In Object Graphics, rendering occurs when the Draw method of a destination object is called. A scene, viewgroup, or view is typically provided as the argument to this Draw method. This argument represents the root of a graphics hierarchy. When the destination's Draw method is called, the graphics hierarchy is traversed, starting at the root, then proceeding to children in the order in which they were added to their parent.

For example, suppose we have the following hierarchy:

oWindow = OBJ_NEW('IDLgrWindow')  
oView = OBJ_NEW('IDLgrView')  
oModel = OBJ_NEW('IDLgrModel')  
oView->Add, oModel  
oXAxis = OBJ_NEW('IDLgrAxis', 0)  
oModel->Add, oXAxis  
oYAxis = OBJ_NEW('IDLgrAxis', 1)  
oModel->Add, oYAxis  

To draw the view (and its contents) to the window, the Draw method of the window is called with the view as its argument:

oWindow->Draw, oView  

The window's Draw method will perform any window-specific drawing setup, then ask the view to draw itself. The view will then perform view-specific drawing (for example, clearing a rectangular area to a color), then calls the Draw method for each of its children (in this case, there is only one child, a model).

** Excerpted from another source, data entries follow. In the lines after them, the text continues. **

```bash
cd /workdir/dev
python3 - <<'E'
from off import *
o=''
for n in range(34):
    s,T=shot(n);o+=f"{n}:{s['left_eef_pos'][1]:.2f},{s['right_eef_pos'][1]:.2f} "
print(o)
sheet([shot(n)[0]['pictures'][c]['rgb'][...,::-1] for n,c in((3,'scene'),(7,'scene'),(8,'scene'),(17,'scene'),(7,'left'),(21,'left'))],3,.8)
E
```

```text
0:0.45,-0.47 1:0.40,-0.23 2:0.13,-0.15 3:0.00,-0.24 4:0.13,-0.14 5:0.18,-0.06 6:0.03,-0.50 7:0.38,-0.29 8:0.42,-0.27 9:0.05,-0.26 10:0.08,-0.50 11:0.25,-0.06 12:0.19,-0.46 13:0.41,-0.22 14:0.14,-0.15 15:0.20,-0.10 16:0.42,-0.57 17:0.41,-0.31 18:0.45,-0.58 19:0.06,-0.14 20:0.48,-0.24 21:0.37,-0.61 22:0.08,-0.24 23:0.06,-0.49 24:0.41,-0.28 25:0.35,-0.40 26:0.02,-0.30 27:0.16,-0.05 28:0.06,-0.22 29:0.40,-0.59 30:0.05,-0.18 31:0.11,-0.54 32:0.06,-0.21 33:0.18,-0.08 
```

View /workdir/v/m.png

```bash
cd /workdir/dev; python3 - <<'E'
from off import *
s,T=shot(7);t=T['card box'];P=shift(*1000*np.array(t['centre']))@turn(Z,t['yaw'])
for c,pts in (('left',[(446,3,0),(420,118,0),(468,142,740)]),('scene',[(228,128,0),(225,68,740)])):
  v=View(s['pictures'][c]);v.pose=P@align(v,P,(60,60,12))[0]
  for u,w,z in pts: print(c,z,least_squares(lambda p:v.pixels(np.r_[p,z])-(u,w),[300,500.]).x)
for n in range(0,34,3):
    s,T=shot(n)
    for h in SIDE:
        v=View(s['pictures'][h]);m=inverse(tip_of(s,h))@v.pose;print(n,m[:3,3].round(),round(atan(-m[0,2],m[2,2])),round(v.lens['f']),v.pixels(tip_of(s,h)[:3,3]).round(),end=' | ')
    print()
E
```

The model's Draw method will push its transformation matrix on a stack, then step through each of its children (in the order in which they were added) and ask them to draw themselves. In this example, oXAxis will be asked to draw itself first; then oYAxis will be asked to draw itself. Once each of the model's children is drawn, the transformation matrix associated with the model is popped off of the stack.

Thus, for each object in the hierarchy, drawing essentially consists of three steps:

The order in which objects are added to the hierarchy will have an impact on when the objects are drawn. Drawing order can be changed by using the Move method of a scene, viewgroup, view, or model to change the position of a specific object within the hierarchy.

The first time a visualization object (such as an axis, plot line, or text) is drawn to a given destination, a device-specific encapsulation of its visual representation is created and stored as a cache. Subsequent draws of this visualization object to the same destination can then be drawn very efficiently. The cache is destroyed only when necessary (for example, when the data associated with the visualization object changes). Graphic attribute changes (such as color changes) typically do not cause cache destruction. To gain maximum benefit from the caches, modification of object graphic properties should be kept to bare minimum.


Note
See Performance Tuning Object Graphics for other performance enhancing strategies.

Simple Plot Example

The following section shows the IDL code used to create a simple object tree. While you are free to enter the commands shown at the IDL command line, remember that the IDL Object Graphics API is designed as a programmer's interface, and is not as well suited for interactive, ad hoc work at the IDL command prompt as are IDL Direct Graphics.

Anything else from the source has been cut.